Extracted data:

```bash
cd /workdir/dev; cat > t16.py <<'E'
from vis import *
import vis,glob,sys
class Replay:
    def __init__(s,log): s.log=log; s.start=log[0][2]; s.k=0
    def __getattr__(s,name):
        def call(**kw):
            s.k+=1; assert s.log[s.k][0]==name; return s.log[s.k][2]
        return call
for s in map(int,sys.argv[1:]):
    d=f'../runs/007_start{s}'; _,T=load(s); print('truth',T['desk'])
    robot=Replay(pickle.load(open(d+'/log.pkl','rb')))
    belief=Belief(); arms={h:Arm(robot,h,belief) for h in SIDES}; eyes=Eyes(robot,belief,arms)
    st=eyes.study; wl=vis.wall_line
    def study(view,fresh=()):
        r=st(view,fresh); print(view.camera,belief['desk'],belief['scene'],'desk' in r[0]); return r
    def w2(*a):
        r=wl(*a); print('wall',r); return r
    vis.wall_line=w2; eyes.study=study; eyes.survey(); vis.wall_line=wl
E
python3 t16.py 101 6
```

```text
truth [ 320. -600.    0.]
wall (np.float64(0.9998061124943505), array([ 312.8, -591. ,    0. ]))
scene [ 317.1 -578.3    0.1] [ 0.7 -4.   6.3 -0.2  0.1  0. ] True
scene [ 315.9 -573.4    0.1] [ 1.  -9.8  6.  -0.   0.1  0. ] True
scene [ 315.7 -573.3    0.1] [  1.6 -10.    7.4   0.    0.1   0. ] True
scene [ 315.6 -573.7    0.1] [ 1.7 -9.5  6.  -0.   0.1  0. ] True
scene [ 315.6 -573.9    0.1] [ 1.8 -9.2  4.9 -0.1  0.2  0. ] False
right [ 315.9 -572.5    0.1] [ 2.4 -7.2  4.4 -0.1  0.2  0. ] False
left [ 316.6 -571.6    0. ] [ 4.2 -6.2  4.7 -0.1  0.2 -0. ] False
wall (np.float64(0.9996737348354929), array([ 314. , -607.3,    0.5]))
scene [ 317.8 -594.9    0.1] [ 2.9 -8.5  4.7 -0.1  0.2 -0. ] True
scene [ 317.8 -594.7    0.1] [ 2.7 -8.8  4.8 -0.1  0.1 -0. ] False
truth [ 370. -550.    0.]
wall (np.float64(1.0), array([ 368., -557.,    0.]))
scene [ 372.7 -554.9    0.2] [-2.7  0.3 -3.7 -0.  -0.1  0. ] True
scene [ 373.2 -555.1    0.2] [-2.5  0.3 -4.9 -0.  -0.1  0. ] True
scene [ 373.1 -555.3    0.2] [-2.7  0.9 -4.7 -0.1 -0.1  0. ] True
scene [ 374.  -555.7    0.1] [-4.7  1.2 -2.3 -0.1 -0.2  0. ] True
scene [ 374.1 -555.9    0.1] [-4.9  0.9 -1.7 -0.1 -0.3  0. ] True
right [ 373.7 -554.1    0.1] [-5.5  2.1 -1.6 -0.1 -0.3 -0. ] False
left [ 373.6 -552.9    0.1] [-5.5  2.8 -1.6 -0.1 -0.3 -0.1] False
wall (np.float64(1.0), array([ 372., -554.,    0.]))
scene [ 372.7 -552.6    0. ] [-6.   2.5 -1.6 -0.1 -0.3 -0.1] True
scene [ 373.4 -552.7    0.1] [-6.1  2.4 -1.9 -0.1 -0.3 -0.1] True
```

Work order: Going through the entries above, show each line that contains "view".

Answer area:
    def study(view,fresh=()):
        r=st(view,fresh); print(view.camera,belief['desk'],belief['scene'],'desk' in r[0]); return r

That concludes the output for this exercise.